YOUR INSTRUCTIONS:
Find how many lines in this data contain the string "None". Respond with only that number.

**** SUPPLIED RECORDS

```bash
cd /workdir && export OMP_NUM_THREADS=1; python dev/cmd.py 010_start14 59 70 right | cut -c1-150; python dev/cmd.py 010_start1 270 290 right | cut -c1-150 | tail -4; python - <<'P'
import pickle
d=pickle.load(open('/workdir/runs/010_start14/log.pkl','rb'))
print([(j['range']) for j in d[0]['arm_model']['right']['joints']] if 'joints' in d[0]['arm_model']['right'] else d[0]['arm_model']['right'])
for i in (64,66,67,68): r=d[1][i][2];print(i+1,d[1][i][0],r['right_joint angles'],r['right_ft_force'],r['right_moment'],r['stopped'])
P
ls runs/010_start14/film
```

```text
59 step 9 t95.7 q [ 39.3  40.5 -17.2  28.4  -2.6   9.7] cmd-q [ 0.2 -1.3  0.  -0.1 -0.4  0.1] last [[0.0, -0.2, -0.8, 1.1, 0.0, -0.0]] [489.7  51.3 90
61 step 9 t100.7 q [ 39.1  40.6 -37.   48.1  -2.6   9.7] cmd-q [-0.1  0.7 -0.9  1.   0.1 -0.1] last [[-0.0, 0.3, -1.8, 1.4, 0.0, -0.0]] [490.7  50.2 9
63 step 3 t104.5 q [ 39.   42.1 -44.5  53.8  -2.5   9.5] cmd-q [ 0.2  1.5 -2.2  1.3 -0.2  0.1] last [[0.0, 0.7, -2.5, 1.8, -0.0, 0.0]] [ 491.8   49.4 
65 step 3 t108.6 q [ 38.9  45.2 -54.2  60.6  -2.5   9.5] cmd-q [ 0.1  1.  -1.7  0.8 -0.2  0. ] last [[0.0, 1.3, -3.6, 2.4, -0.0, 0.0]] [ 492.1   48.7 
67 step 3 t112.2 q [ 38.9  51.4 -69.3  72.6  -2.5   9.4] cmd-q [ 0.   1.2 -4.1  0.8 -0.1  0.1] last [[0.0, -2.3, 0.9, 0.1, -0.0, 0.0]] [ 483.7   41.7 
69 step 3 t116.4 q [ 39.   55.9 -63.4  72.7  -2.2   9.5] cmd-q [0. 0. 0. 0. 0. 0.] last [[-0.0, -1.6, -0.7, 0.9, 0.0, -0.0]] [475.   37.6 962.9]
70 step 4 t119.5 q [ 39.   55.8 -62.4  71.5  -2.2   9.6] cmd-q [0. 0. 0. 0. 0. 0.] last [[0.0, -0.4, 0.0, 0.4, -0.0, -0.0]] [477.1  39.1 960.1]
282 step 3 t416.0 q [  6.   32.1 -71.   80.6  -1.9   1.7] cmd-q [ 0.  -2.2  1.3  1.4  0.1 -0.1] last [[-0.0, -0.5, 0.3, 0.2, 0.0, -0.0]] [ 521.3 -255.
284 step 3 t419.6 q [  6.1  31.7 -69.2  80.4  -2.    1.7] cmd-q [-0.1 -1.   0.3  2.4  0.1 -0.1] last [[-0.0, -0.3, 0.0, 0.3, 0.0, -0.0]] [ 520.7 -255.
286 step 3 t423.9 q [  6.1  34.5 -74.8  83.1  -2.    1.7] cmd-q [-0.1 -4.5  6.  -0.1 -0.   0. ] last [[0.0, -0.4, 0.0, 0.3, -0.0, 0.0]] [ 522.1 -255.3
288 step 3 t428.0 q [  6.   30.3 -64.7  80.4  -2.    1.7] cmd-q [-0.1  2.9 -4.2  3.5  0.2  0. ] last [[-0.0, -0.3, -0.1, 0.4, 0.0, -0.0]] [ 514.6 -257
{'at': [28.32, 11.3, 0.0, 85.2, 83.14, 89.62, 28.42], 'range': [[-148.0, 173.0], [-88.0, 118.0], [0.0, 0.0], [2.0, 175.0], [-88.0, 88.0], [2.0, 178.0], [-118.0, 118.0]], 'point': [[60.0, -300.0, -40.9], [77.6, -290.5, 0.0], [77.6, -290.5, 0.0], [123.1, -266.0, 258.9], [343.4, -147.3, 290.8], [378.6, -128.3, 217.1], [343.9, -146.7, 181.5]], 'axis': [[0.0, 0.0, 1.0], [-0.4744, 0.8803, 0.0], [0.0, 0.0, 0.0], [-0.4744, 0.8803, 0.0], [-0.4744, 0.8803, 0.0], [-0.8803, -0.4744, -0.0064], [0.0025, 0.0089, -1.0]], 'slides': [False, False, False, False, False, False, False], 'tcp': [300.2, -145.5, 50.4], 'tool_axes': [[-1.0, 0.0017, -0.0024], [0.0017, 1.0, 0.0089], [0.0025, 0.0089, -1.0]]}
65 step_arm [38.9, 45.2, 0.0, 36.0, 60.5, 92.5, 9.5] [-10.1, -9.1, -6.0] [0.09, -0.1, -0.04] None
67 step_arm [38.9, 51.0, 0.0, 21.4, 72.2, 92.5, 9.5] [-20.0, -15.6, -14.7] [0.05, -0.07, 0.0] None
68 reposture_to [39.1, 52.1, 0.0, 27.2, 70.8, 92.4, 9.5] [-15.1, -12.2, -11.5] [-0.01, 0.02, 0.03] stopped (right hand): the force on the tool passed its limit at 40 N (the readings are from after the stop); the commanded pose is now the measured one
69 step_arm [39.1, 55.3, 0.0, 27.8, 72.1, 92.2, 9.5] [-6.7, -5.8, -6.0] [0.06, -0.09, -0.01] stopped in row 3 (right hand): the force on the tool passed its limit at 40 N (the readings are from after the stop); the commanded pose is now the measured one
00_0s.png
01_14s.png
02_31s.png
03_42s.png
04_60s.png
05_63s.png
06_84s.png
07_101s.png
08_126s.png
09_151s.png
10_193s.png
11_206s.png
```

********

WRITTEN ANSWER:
2